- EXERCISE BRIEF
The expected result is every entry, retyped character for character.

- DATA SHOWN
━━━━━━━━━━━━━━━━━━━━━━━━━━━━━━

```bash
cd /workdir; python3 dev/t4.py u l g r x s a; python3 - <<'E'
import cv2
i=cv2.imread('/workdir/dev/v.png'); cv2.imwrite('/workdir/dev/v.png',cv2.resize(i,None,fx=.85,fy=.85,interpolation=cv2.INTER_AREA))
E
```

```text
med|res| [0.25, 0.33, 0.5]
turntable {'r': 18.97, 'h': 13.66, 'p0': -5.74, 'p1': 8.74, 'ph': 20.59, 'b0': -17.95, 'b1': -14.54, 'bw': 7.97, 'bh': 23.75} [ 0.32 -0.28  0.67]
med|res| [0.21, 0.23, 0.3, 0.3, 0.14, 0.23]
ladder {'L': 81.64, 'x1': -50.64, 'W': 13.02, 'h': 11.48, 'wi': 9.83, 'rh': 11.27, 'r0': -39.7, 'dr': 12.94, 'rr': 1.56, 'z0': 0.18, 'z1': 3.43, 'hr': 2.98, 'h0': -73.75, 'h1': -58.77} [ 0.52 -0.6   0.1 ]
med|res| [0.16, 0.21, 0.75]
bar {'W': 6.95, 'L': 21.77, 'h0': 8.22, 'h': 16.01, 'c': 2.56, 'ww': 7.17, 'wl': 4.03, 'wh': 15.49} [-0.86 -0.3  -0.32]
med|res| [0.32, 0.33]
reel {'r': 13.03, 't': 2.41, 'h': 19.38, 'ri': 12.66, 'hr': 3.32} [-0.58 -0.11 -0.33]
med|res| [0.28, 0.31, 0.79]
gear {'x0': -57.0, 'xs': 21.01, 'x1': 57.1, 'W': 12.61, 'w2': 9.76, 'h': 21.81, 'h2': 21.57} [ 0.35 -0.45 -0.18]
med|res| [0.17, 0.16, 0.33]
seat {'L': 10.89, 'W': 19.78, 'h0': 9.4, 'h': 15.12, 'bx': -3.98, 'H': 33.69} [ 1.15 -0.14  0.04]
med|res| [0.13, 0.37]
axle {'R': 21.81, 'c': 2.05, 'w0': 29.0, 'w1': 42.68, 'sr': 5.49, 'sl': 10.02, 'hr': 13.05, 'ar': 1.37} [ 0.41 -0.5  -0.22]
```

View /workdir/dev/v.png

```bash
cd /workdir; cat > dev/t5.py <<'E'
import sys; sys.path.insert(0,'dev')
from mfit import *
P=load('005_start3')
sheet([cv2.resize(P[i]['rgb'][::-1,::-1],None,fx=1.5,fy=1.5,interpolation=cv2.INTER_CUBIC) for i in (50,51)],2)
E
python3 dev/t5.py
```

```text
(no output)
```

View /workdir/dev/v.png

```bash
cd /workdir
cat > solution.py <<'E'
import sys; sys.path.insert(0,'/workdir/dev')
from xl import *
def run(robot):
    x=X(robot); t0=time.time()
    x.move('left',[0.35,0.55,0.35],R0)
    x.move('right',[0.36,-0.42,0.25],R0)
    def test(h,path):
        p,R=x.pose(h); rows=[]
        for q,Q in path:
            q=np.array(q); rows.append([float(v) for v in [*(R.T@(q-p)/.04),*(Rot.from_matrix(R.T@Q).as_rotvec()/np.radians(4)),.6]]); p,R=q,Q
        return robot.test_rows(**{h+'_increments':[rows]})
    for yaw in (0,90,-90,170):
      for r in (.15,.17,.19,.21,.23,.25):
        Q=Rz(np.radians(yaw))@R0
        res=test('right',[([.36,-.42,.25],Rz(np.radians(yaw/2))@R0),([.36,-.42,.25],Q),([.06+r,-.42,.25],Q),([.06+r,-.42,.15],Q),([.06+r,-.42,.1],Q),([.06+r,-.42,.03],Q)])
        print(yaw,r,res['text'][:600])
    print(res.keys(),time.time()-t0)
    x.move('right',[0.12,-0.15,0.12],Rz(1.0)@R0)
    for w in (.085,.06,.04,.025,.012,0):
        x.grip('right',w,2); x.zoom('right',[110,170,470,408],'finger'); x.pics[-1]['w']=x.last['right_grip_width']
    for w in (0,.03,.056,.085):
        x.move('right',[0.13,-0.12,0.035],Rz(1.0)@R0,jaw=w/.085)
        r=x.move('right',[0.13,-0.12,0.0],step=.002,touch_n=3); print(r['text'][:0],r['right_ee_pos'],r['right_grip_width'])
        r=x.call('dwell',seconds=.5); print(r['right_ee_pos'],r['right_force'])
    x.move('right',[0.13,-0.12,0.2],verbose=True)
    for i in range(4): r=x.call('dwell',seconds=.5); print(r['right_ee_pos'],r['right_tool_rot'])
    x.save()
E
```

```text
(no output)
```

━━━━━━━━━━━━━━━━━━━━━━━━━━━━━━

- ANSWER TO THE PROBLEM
```bash
cd /workdir; python3 dev/t4.py u l g r x s a; python3 - <<'E'
import cv2
i=cv2.imread('/workdir/dev/v.png'); cv2.imwrite('/workdir/dev/v.png',cv2.resize(i,None,fx=.85,fy=.85,interpolation=cv2.INTER_AREA))
E
```

```text
med|res| [0.25, 0.33, 0.5]
turntable {'r': 18.97, 'h': 13.66, 'p0': -5.74, 'p1': 8.74, 'ph': 20.59, 'b0': -17.95, 'b1': -14.54, 'bw': 7.97, 'bh': 23.75} [ 0.32 -0.28  0.67]
med|res| [0.21, 0.23, 0.3, 0.3, 0.14, 0.23]
ladder {'L': 81.64, 'x1': -50.64, 'W': 13.02, 'h': 11.48, 'wi': 9.83, 'rh': 11.27, 'r0': -39.7, 'dr': 12.94, 'rr': 1.56, 'z0': 0.18, 'z1': 3.43, 'hr': 2.98, 'h0': -73.75, 'h1': -58.77} [ 0.52 -0.6   0.1 ]
med|res| [0.16, 0.21, 0.75]
bar {'W': 6.95, 'L': 21.77, 'h0': 8.22, 'h': 16.01, 'c': 2.56, 'ww': 7.17, 'wl': 4.03, 'wh': 15.49} [-0.86 -0.3  -0.32]
med|res| [0.32, 0.33]
reel {'r': 13.03, 't': 2.41, 'h': 19.38, 'ri': 12.66, 'hr': 3.32} [-0.58 -0.11 -0.33]
med|res| [0.28, 0.31, 0.79]
gear {'x0': -57.0, 'xs': 21.01, 'x1': 57.1, 'W': 12.61, 'w2': 9.76, 'h': 21.81, 'h2': 21.57} [ 0.35 -0.45 -0.18]
med|res| [0.17, 0.16, 0.33]
seat {'L': 10.89, 'W': 19.78, 'h0': 9.4, 'h': 15.12, 'bx': -3.98, 'H': 33.69} [ 1.15 -0.14  0.04]
med|res| [0.13, 0.37]
axle {'R': 21.81, 'c': 2.05, 'w0': 29.0, 'w1': 42.68, 'sr': 5.49, 'sl': 10.02, 'hr': 13.05, 'ar': 1.37} [ 0.41 -0.5  -0.22]
```

View /workdir/dev/v.png

```bash
cd /workdir; cat > dev/t5.py <<'E'
import sys; sys.path.insert(0,'dev')
from mfit import *
P=load('005_start3')
sheet([cv2.resize(P[i]['rgb'][::-1,::-1],None,fx=1.5,fy=1.5,interpolation=cv2.INTER_CUBIC) for i in (50,51)],2)
E
python3 dev/t5.py
```

```text
(no output)
```

View /workdir/dev/v.png

```bash
cd /workdir
cat > solution.py <<'E'
import sys; sys.path.insert(0,'/workdir/dev')
from xl import *
def run(robot):
    x=X(robot); t0=time.time()
    x.move('left',[0.35,0.55,0.35],R0)
    x.move('right',[0.36,-0.42,0.25],R0)
    def test(h,path):
        p,R=x.pose(h); rows=[]
        for q,Q in path:
            q=np.array(q); rows.append([float(v) for v in [*(R.T@(q-p)/.04),*(Rot.from_matrix(R.T@Q).as_rotvec()/np.radians(4)),.6]]); p,R=q,Q
        return robot.test_rows(**{h+'_increments':[rows]})
    for yaw in (0,90,-90,170):
      for r in (.15,.17,.19,.21,.23,.25):
        Q=Rz(np.radians(yaw))@R0
        res=test('right',[([.36,-.42,.25],Rz(np.radians(yaw/2))@R0),([.36,-.42,.25],Q),([.06+r,-.42,.25],Q),([.06+r,-.42,.15],Q),([.06+r,-.42,.1],Q),([.06+r,-.42,.03],Q)])
        print(yaw,r,res['text'][:600])
    print(res.keys(),time.time()-t0)
    x.move('right',[0.12,-0.15,0.12],Rz(1.0)@R0)
    for w in (.085,.06,.04,.025,.012,0):
        x.grip('right',w,2); x.zoom('right',[110,170,470,408],'finger'); x.pics[-1]['w']=x.last['right_grip_width']
    for w in (0,.03,.056,.085):
        x.move('right',[0.13,-0.12,0.035],Rz(1.0)@R0,jaw=w/.085)
        r=x.move('right',[0.13,-0.12,0.0],step=.002,touch_n=3); print(r['text'][:0],r['right_ee_pos'],r['right_grip_width'])
        r=x.call('dwell',seconds=.5); print(r['right_ee_pos'],r['right_force'])
    x.move('right',[0.13,-0.12,0.2],verbose=True)
    for i in range(4): r=x.call('dwell',seconds=.5); print(r['right_ee_pos'],r['right_tool_rot'])
    x.save()
E
```

```text
(no output)
```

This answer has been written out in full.